The sad sight of all those discarded Christmas trees headed for the landfill every January is making some shoppers choose to rent a tree instead.

    "Well, it's just better for the environment," said 13-year-old Greta Schmitz-Evans at a market in northeast London, where she and her father were collecting their first rental tree.

    Online store Christmas on the Hill, which specialises in selling sustainable trees and wreaths, offers re-usable rental trees sourced from a farm in Gloucestershire which are grown and live in pots, said owner Clare Slater.

Edgar Schmitz and his daughter Greta carry their rented Christmas tree away from Christmas on The Hill in London, Britain, December 12, 2020. REUTERS/Peter Nicholls

"They come in this pot and you take it into your home and you look after it for three, three and a half weeks ... And then we take it back to the farm and they stay in the pots the whole time and the farm look after them ... and then you can have the same tree again the next year," she said.

    Once back at the farm, the Norway spruce trees are lowered in their pots into the ground to keep them cool and close to their natural environment.

Brits send around 7 million discarded Christmas trees to landfill every year, according to the shop's website.

Workers from Christmas on The Hill wrap a re-usable rental Christmas tree for a customer, in London, Britain, December 12, 2020. REUTERS/Peter Nicholls

    "It just seemed to tick all the boxes for me, I think it's the way forward," said Pinny Crane, who was out collecting her tree with her nine-year-old daughter Iris.

   The cost of a rental tree was about the same as a cut tree, Slater said, with a 7-foot (2.1-metre) tree coming in at around 76 pounds ($100).

"Logistically, we've got to get them from the farm and back to the farm and they've got to be looked after year as well.

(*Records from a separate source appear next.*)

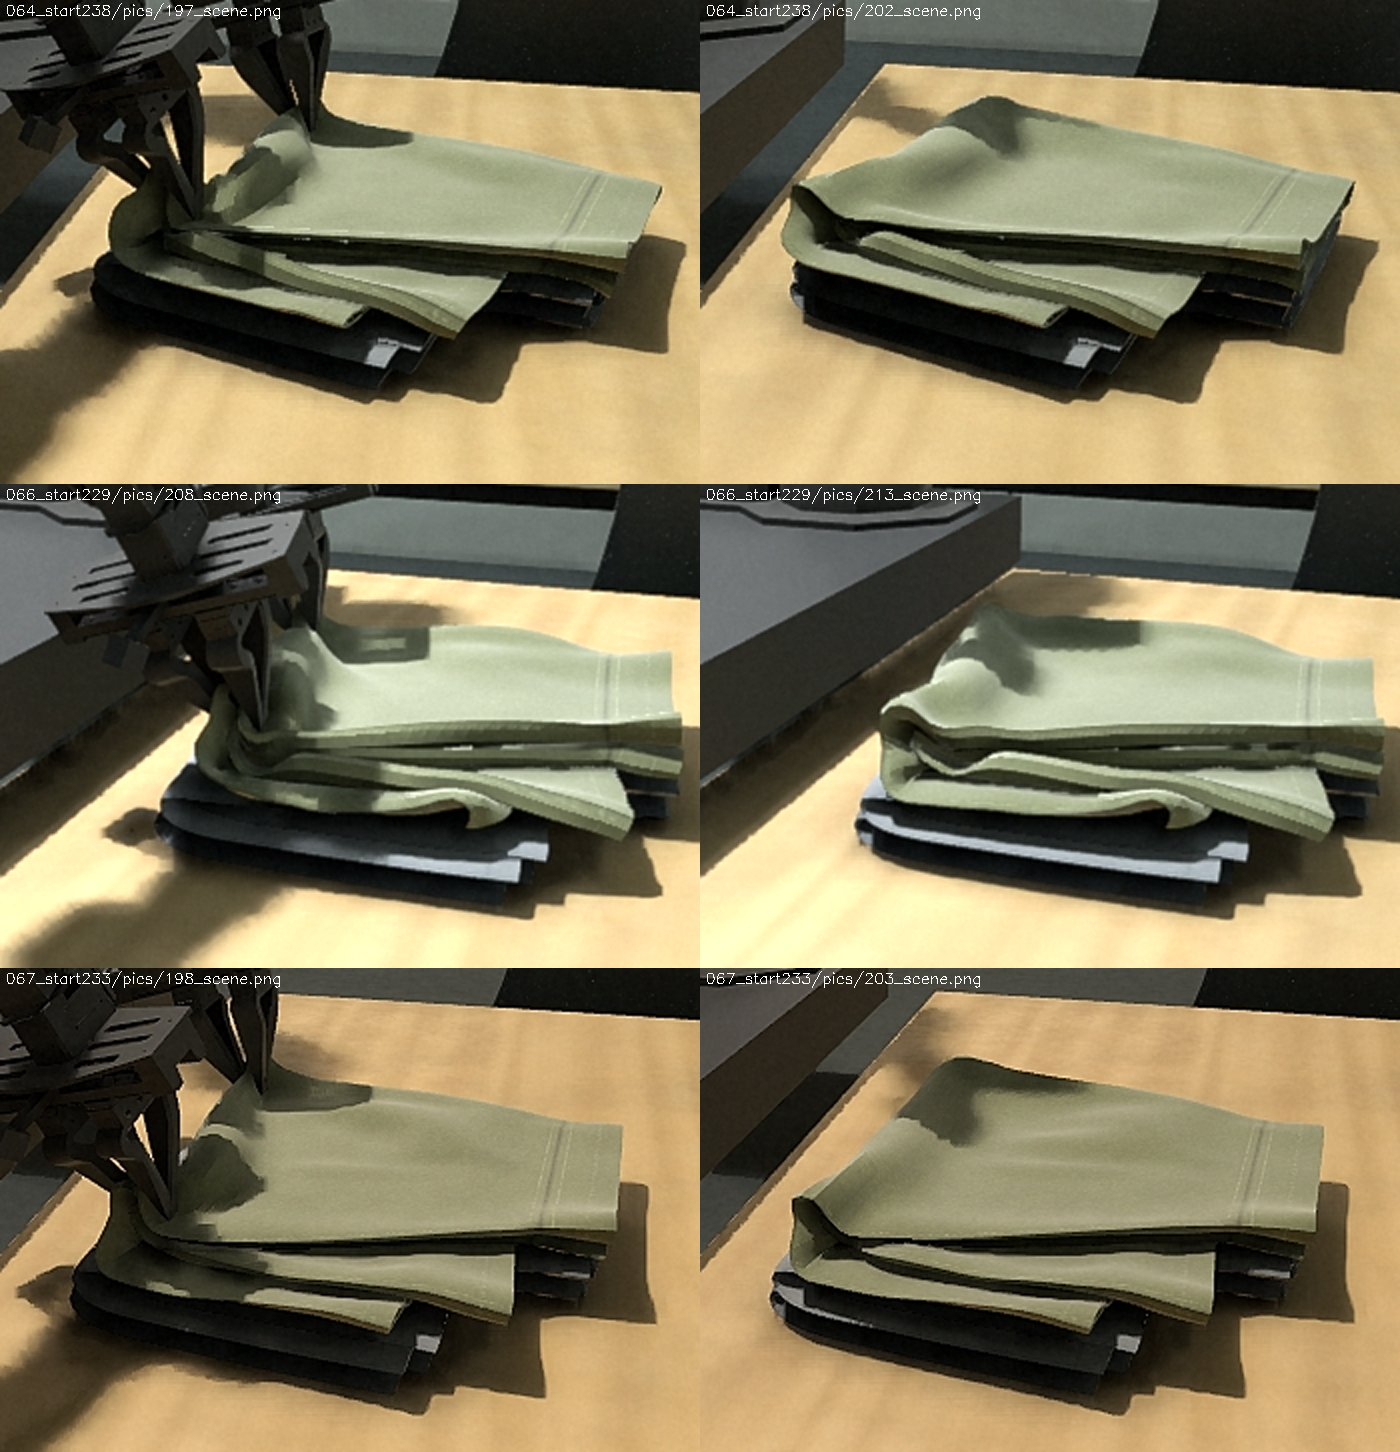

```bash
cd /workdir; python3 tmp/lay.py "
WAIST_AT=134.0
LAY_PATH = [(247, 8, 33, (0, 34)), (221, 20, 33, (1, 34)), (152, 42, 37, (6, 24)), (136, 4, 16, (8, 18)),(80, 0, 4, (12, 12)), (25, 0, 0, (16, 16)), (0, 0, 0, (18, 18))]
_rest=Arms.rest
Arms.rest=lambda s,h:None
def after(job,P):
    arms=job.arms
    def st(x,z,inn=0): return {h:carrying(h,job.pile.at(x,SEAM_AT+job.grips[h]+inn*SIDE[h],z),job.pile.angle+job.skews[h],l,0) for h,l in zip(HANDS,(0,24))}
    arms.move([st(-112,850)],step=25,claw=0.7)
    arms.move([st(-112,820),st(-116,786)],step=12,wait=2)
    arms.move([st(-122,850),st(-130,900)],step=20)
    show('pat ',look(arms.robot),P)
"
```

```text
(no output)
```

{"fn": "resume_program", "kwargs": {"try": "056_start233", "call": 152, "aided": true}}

So unfortunately, they're not any cheaper than a cut tree," Slater said.

Customers of Christmas on The Hill carry their rented Christmas tree in London, Britain, December 12, 2020. REUTERS/Peter Nicholls

Norway spruce trees grow about a foot (30 cm) each year and they can happily live in a pot for about seven years before their roots are too big and they have to be retired from the rental game and planted in the ground. 

    When kept in a home, Slater said they need a pint of water every day and have to be kept away from radiators or fires.

    Happy customers Pinny and Iris named their tree "Geoffrey" and decorated him the same day.

A label informing the renter that a Christmas tree is seven years old is seen on a tree at Christmas on The Hill in London, Britain, December 12, 2020. REUTERS/Peter Nicholls

    "I think it's a lot better than having a dead Christmas tree or a plastic one," Iris said in a video they filmed at home.